Features that minimize validation noise are:
- Progressive Validation
- Cross Property Filtered Validation
We will illustrate how these are applied with a decorated PurchaseOrder class:
import {
IfValid,
IsAfterInstant,
IsDate,
IsDefined,
IsString,
IsInt,
} from '@fireflysemantics/validator';
export class PurchaseOrder {
@IsString()
@IsDefined()
id: string;
@IsString()
@IsDefined()
sku: string;
@IsDate()
@IsDefined()
purchaseDate: Date;
@IsAfterInstant('purchaseDate')
@IsDate()
@IsDefined()
@IfValid('purchaseDate')
receiptDate: Date;
@IsInt()
@IsDefined()
quantity: number;
constructor(o: any) {
//===================================
// Initialize the sku and id properties
// with Object.assign
//===================================
Object.assign(this, o);
}
}
We want to learn how to use these features.
Approach
Progressive Validation
If the @IsDefined
decorator validation on the sku
property fails, the rest of the decorators on the sku
property will not fire.
That is what progressive validation is.
It minimizes validation noise.
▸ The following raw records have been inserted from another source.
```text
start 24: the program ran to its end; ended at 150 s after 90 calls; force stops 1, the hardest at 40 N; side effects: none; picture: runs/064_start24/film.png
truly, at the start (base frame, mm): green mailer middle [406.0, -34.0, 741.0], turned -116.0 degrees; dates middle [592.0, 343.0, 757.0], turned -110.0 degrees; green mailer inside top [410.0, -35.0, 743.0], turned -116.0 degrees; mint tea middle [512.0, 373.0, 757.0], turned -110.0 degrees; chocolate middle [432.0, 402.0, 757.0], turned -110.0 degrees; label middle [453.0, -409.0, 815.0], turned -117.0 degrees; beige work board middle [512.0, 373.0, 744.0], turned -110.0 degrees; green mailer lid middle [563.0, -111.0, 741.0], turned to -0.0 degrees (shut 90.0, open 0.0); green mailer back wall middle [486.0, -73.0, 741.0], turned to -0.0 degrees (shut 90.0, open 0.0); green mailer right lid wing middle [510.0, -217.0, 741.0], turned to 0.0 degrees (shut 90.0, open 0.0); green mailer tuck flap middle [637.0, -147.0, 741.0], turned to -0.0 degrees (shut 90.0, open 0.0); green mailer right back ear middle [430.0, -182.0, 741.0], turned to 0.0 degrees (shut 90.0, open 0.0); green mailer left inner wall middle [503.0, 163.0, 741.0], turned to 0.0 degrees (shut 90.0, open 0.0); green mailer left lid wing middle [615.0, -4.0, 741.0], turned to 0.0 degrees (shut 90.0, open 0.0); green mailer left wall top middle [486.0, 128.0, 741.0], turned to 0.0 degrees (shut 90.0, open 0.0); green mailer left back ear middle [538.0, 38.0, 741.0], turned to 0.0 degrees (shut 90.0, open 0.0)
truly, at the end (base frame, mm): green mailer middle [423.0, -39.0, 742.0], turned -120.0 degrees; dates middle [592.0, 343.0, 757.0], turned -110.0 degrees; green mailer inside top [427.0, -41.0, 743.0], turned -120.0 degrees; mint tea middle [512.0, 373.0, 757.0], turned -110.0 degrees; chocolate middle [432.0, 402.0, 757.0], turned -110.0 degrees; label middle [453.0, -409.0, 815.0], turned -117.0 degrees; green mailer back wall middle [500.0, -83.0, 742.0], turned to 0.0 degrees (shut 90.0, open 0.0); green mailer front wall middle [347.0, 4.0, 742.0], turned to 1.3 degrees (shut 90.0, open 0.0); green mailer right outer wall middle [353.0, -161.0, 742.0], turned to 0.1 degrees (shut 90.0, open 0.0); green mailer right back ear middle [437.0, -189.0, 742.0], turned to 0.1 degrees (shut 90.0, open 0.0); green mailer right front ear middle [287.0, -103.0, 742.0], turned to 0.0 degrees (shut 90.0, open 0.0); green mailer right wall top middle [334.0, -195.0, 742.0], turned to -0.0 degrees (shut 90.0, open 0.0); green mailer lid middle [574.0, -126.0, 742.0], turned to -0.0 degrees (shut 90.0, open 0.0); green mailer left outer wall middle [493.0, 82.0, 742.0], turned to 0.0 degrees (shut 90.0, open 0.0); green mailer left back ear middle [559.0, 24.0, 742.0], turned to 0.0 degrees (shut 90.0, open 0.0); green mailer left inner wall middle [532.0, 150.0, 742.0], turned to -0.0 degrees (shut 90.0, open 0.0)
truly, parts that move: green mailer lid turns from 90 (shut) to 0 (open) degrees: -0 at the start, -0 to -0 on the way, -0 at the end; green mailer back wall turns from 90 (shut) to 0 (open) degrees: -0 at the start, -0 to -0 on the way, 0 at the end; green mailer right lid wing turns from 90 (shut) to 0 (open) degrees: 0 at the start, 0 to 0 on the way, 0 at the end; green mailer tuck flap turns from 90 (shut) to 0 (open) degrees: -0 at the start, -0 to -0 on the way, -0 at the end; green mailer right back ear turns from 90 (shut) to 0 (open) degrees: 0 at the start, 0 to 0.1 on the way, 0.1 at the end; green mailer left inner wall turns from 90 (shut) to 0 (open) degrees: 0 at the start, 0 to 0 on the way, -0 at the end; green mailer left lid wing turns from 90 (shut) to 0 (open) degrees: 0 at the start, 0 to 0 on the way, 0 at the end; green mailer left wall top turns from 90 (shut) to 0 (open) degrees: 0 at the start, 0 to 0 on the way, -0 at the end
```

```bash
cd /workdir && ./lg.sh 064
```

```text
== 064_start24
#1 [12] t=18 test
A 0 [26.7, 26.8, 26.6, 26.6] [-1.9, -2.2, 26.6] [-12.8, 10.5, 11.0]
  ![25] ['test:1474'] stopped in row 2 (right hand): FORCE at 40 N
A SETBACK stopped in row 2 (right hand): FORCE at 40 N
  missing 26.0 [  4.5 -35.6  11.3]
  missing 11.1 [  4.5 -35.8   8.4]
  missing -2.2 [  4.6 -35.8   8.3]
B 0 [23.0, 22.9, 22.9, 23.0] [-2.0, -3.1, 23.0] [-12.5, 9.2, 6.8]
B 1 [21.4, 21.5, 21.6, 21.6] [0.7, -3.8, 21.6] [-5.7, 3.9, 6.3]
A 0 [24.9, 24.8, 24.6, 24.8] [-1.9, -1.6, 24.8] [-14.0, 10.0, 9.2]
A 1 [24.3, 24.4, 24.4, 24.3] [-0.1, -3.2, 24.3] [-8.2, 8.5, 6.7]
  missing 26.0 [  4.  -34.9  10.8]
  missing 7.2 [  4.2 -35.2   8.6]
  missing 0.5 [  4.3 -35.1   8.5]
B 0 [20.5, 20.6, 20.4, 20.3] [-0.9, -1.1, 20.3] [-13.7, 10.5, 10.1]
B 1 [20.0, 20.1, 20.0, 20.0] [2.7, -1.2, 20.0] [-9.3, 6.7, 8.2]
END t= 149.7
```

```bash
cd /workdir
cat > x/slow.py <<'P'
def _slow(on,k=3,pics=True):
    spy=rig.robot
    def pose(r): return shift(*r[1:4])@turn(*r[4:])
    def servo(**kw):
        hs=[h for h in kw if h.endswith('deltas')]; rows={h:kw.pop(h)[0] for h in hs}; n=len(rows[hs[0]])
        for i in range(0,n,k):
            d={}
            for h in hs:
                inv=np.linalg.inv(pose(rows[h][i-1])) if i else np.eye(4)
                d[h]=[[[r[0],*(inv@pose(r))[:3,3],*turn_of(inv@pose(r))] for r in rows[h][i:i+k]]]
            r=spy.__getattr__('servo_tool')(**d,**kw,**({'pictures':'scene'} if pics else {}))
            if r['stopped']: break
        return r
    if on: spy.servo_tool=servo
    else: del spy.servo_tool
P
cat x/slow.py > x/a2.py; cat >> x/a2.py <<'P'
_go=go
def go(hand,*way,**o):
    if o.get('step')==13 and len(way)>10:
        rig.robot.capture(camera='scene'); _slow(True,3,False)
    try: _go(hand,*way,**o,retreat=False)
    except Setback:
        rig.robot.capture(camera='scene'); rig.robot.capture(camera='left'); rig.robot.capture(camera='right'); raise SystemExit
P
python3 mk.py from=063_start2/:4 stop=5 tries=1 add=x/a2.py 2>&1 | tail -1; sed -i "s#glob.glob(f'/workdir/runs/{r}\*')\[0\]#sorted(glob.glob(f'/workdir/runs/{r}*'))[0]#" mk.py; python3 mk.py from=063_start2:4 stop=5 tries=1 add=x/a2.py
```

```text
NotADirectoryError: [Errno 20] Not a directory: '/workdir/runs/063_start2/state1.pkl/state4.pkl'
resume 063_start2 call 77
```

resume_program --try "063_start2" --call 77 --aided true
Here’s an example:
let valid: boolean = validateProperty(po, 'sku');
assert.equal(valid, true, 'valid should be true');
po.sku = null;
valid = validateProperty(po, 'sku');
assert.equal(valid, false, 'valid should be false');
let oe: ObjectErrors = validate(po);
let errors: ValidationError[] = oe.errors;
assert.equal(errors.length, 1, 'There should only be one error');
Cross Property Filtered Validation
The @IsAfterInstant(‘purchaseDate’)
decorator checks that the purchaseDate
comes before the receiptDate
.
However we only want to perform the check if the purchaseDate
property is valid.
That is what the @IfValid(‘purchaseDate’)
does. If the purchaseDate
property is invalid, then receiptDate
validation will not proceed, as only the @IfValid
annotation will fire.
po.sku = 'sku';
po.purchaseDate = null;
valid = validateProperty(po, 'purchaseDate');
assert.equal(valid, false, 'valid should be false');
oe = validate(po);
errors = oe.errors;
assert.equal(errors.length, 2, 'There should only be two errors');
So in the above case only two ValidationError
instances are created. One for the @IsDefined
decorator on the purchaseDate
property and one for the @IfValid
decorator on the receiptDate
property.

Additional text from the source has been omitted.